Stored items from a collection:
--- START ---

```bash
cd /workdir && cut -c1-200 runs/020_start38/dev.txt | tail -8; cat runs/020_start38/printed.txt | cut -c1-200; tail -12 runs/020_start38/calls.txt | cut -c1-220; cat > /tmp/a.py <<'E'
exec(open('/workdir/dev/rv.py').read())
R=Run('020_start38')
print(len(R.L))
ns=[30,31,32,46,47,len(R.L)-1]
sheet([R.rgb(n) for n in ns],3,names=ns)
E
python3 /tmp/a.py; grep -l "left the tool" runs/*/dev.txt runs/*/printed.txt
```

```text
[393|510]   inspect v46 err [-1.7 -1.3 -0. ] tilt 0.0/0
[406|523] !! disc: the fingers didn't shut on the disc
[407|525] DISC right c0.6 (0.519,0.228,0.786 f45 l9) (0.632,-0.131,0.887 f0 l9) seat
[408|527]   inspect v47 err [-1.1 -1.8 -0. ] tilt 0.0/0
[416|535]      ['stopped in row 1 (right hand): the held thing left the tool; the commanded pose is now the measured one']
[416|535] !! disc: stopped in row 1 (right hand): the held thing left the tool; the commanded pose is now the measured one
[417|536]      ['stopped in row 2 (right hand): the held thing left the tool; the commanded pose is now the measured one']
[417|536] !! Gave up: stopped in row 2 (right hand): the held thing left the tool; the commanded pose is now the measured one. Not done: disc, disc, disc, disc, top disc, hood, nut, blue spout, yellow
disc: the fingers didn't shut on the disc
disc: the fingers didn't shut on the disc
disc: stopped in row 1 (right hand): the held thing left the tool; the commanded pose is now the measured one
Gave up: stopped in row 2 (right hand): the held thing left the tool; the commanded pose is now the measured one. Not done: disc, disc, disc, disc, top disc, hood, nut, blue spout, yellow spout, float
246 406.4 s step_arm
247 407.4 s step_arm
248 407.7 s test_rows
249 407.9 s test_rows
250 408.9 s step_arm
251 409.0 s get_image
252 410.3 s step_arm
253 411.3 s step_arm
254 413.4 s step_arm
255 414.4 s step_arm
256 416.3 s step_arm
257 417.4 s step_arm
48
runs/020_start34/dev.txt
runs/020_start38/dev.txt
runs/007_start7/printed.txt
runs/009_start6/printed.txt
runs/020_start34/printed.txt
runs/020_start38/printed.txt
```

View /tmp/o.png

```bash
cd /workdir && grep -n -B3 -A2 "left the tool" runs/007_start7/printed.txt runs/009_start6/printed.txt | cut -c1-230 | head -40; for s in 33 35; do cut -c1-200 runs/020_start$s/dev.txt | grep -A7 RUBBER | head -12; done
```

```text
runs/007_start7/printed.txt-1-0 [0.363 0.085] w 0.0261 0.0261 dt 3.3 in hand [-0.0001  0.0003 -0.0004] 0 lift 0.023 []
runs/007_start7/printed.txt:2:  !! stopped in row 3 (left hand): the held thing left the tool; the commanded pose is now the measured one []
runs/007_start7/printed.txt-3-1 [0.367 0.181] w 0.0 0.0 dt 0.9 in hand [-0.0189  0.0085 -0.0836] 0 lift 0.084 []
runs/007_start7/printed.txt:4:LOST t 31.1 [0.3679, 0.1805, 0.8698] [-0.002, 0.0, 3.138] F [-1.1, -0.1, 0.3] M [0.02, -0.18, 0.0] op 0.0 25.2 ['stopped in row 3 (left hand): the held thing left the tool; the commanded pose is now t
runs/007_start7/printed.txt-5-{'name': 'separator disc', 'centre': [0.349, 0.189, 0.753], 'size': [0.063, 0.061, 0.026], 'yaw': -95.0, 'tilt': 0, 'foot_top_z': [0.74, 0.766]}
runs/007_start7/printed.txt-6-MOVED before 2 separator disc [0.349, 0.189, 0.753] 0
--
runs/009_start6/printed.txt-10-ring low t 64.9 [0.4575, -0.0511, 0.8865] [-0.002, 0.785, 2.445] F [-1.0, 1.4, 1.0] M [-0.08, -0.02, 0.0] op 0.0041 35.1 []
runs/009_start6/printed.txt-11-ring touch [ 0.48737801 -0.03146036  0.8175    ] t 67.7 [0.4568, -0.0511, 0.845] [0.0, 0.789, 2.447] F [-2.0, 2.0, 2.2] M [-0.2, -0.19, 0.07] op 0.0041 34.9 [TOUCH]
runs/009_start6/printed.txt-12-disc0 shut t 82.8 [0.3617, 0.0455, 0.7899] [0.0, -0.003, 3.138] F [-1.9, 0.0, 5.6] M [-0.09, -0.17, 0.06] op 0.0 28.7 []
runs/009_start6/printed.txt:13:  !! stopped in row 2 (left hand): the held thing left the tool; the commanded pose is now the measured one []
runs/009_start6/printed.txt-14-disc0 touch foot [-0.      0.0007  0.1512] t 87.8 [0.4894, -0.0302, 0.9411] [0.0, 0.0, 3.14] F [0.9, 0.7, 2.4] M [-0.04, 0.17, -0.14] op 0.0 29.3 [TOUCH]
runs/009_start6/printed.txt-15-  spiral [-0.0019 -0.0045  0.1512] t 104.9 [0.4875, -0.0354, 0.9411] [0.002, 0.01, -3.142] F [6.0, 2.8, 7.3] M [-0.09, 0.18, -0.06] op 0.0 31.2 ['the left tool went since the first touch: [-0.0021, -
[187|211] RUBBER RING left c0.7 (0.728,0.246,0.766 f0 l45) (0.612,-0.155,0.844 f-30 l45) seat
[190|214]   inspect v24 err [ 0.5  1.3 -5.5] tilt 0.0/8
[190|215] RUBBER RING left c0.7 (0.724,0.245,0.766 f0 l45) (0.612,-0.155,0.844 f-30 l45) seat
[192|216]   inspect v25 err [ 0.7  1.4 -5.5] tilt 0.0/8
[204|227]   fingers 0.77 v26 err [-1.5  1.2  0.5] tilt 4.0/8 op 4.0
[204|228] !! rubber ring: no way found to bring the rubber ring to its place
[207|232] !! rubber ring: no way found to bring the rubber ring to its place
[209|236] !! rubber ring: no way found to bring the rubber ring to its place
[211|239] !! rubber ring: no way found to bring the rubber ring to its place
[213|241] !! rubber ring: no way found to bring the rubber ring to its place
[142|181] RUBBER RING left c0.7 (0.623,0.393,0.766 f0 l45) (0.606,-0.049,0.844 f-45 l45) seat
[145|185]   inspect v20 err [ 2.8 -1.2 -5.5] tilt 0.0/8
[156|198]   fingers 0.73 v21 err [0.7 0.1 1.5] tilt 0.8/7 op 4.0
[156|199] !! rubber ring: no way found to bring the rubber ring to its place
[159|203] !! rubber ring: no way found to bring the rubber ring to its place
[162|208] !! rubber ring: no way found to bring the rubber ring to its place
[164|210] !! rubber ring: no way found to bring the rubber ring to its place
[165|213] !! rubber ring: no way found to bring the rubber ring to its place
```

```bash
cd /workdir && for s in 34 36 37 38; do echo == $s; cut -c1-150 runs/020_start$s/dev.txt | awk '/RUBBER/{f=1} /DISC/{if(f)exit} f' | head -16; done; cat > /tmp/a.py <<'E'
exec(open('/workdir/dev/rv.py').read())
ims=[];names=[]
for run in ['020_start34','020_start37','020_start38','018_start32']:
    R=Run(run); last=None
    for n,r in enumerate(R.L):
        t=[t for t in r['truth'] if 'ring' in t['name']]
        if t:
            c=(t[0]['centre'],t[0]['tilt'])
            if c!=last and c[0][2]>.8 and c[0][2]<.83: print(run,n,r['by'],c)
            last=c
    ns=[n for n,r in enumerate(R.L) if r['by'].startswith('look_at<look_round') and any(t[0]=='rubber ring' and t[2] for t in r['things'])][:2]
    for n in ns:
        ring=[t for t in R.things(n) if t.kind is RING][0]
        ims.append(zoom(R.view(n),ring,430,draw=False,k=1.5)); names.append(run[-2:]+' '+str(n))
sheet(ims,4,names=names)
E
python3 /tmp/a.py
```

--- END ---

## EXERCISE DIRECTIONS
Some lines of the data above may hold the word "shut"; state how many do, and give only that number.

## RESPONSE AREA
4